En el futuro descrito por Montero, la ciencia y la tecnología no solo avanzan a un ritmo imparable, sino que también han abierto la puerta a nuevas formas de opresión. La biotecnología y la inteligencia artificial se imponen como fuerzas poderosas, cuya influencia sobre la política, la economía y la sociedad es indiscutible. Esta aceleración tecnológica y su impacto sobre las estructuras sociales y políticas están causando una desconexión emocional cada vez más profunda entre los seres humanos, lo que se refleja en la creciente incapacidad de las personas para relacionarse genuinamente entre sí. La figura de Bruna Husky, atrapada entre los mundos de los humanos y las máquinas, se convierte en un símbolo de esta desconexión.
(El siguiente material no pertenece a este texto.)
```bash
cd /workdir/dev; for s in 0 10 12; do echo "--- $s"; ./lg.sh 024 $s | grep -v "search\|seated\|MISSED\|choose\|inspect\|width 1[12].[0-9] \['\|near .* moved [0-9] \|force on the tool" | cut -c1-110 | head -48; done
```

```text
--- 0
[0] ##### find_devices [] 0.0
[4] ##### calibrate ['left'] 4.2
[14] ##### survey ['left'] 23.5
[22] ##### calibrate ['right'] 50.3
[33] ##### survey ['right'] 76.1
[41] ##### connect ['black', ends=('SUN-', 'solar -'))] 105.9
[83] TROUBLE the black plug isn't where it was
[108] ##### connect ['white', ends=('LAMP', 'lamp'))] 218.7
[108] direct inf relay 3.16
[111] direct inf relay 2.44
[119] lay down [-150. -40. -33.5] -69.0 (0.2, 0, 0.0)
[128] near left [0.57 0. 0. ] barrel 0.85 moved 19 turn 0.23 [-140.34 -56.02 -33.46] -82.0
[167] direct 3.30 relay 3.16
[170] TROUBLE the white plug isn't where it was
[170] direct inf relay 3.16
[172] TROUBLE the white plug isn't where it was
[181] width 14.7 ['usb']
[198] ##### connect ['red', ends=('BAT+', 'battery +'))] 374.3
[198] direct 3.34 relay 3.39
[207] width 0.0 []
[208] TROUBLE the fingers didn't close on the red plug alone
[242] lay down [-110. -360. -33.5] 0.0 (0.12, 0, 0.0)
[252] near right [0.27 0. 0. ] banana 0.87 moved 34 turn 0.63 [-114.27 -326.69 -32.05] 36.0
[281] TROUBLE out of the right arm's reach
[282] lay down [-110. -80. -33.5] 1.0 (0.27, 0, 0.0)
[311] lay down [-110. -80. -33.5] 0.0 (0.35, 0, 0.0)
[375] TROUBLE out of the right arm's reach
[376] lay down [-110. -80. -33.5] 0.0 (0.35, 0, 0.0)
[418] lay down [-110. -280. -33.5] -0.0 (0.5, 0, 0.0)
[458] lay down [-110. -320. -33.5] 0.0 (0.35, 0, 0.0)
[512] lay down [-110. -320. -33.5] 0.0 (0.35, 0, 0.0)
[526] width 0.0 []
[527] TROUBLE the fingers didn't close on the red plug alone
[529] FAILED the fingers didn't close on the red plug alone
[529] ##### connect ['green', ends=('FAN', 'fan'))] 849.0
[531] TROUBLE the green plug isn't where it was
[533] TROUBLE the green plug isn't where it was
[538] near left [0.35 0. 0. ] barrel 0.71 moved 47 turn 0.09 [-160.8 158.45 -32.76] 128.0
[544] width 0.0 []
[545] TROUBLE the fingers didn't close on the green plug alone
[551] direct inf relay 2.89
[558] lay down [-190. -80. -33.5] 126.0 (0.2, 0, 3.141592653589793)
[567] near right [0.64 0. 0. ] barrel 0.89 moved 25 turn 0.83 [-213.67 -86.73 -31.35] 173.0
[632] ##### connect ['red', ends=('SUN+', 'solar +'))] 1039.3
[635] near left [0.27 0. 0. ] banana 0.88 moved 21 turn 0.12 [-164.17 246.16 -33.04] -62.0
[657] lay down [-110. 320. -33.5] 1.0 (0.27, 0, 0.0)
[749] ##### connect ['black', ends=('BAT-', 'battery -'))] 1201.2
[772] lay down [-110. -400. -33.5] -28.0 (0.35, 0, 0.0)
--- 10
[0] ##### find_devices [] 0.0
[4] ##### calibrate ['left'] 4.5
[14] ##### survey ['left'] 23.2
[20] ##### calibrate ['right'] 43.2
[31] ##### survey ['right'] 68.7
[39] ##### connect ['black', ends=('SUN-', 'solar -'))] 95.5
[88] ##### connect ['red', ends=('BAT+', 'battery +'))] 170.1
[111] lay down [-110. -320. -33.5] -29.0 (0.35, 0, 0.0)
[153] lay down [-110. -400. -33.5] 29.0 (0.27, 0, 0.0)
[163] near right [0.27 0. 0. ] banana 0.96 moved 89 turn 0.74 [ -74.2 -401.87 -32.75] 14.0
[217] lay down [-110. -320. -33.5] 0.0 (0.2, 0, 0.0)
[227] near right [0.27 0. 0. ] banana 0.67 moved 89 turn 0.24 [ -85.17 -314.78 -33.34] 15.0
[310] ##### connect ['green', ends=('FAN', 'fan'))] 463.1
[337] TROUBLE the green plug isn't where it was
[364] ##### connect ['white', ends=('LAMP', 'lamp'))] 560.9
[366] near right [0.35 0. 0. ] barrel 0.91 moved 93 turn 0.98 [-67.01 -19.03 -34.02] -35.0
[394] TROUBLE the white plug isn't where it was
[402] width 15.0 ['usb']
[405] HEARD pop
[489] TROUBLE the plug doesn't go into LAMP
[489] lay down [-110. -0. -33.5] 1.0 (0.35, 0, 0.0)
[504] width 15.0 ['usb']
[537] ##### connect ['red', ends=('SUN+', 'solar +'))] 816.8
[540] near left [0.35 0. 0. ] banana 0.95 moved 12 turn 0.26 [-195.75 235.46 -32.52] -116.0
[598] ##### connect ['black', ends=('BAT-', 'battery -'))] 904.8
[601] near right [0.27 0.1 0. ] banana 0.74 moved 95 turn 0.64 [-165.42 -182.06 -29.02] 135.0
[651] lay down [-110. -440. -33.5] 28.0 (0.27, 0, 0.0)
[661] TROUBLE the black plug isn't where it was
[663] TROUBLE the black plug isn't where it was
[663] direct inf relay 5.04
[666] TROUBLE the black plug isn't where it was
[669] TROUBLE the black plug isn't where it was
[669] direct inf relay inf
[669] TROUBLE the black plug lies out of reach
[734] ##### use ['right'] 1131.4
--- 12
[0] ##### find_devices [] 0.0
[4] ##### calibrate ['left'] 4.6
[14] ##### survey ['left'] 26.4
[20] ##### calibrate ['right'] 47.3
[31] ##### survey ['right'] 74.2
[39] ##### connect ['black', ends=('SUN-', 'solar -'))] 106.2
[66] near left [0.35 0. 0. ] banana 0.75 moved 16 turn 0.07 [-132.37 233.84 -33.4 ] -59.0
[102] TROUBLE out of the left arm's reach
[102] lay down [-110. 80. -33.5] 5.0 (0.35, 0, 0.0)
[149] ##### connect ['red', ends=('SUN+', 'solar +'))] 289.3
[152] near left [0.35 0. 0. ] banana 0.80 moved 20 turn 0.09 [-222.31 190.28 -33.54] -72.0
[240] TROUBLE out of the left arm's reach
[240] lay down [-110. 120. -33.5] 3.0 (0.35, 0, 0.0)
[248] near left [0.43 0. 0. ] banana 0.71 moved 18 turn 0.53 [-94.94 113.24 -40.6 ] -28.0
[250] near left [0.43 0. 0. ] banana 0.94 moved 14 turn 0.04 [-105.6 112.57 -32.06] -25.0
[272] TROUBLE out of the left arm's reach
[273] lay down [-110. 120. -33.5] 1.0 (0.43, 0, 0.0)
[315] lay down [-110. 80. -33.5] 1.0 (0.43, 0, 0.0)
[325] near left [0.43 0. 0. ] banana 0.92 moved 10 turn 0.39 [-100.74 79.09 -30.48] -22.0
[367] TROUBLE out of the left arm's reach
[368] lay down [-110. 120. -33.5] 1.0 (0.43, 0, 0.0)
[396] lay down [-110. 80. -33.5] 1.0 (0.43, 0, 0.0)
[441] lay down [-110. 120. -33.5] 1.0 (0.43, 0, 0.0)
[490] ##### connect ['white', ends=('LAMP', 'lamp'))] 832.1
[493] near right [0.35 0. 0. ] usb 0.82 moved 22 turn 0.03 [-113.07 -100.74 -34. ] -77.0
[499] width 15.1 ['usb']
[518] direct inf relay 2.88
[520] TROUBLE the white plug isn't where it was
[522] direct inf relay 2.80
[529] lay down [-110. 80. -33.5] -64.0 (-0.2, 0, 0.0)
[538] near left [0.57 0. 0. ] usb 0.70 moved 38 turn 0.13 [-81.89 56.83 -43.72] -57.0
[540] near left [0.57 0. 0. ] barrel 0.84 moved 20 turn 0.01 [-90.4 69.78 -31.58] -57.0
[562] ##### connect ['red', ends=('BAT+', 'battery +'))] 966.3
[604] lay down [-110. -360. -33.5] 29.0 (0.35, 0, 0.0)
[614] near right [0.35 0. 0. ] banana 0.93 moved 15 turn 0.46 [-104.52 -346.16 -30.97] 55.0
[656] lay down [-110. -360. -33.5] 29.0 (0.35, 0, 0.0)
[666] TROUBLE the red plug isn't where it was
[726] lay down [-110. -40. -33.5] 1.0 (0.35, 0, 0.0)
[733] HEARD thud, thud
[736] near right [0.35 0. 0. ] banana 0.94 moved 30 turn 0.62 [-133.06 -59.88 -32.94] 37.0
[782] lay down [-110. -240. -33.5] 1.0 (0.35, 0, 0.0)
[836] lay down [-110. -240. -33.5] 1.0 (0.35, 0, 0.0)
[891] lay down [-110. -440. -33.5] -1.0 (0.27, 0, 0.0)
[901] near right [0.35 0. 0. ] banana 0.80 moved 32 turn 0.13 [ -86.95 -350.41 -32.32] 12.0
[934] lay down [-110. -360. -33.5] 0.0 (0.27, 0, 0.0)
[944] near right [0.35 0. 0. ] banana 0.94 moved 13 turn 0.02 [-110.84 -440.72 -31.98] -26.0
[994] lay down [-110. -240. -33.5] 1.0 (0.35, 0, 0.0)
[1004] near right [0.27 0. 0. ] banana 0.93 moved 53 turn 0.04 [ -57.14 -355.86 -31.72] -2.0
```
A través de Animales difíciles, Rosa Montero nos ofrece un oscilante espejo de la realidad contemporánea e insta a reflexionar sobre el futuro que estamos construyendo. En un mundo marcado por la aceleración tecnológica, la deshumanización, las manipulaciones ideológicas y la creciente brecha generacional, su obra se convierte en un llamado a la reflexión ética, epistemológica y estética. A través de Bruna Husky, Montero nos recuerda que, a medida que avanzamos hacia el futuro, debemos preguntarnos si estamos dispuestos a perder lo que nos hace humanos en nuestra constante búsqueda de progreso. La novela no solo actúa como una advertencia sobre las consecuencias de un avance desenfrenado, sino también como una invitación a detenernos y reconsiderar qué significa ser verdaderamente humanos en un mundo cada vez más marcado por lo digital, lo automatizado y lo artificial.
Manchamanteles
Entre la realidad y la máquina evoca la tensión existencial que Friedrich Nietzsche exploró en Humano, demasiado humano, un libro que se presenta como un llamado a los “espíritus libres”, despojados de las cadenas de la moral tradicional y las creencias convencionales. Nietzsche, al desafiar la visión romántica del ser humano, señala la fragmentación de nuestra identidad en un mundo que cada vez más está mediado por la máquina, una realidad donde la tecnología se infiltra en las fibras más profundas de nuestra humanidad. Así como el filósofo alemán observaba los peligros de la moralidad impuesta, hoy, en nuestra era digital, nos enfrentamos a una fragmentación aún más profunda: los Cuerpos fragmentados, disociados entre lo físico y lo virtual, entre lo natural y lo artificial. En este contexto, la crisis de la humanidad se convierte en el eco de la desconexión, una resonancia del vacío que dejamos atrás cuando reemplazamos nuestra autenticidad con la inmediatez y la superficialidad de lo digital.
Narciso el obsceno
En un mundo donde la realidad se disuelve en la máquina y los cuerpos se fragmentan entre lo físico y lo virtual, el narcisismo se convierte en un eco vacío, una ilusión de autenticidad que amplifica la desconexión con lo humano, mientras nos perdemos en una versión digitalizada y distorsionada de nosotros mismos.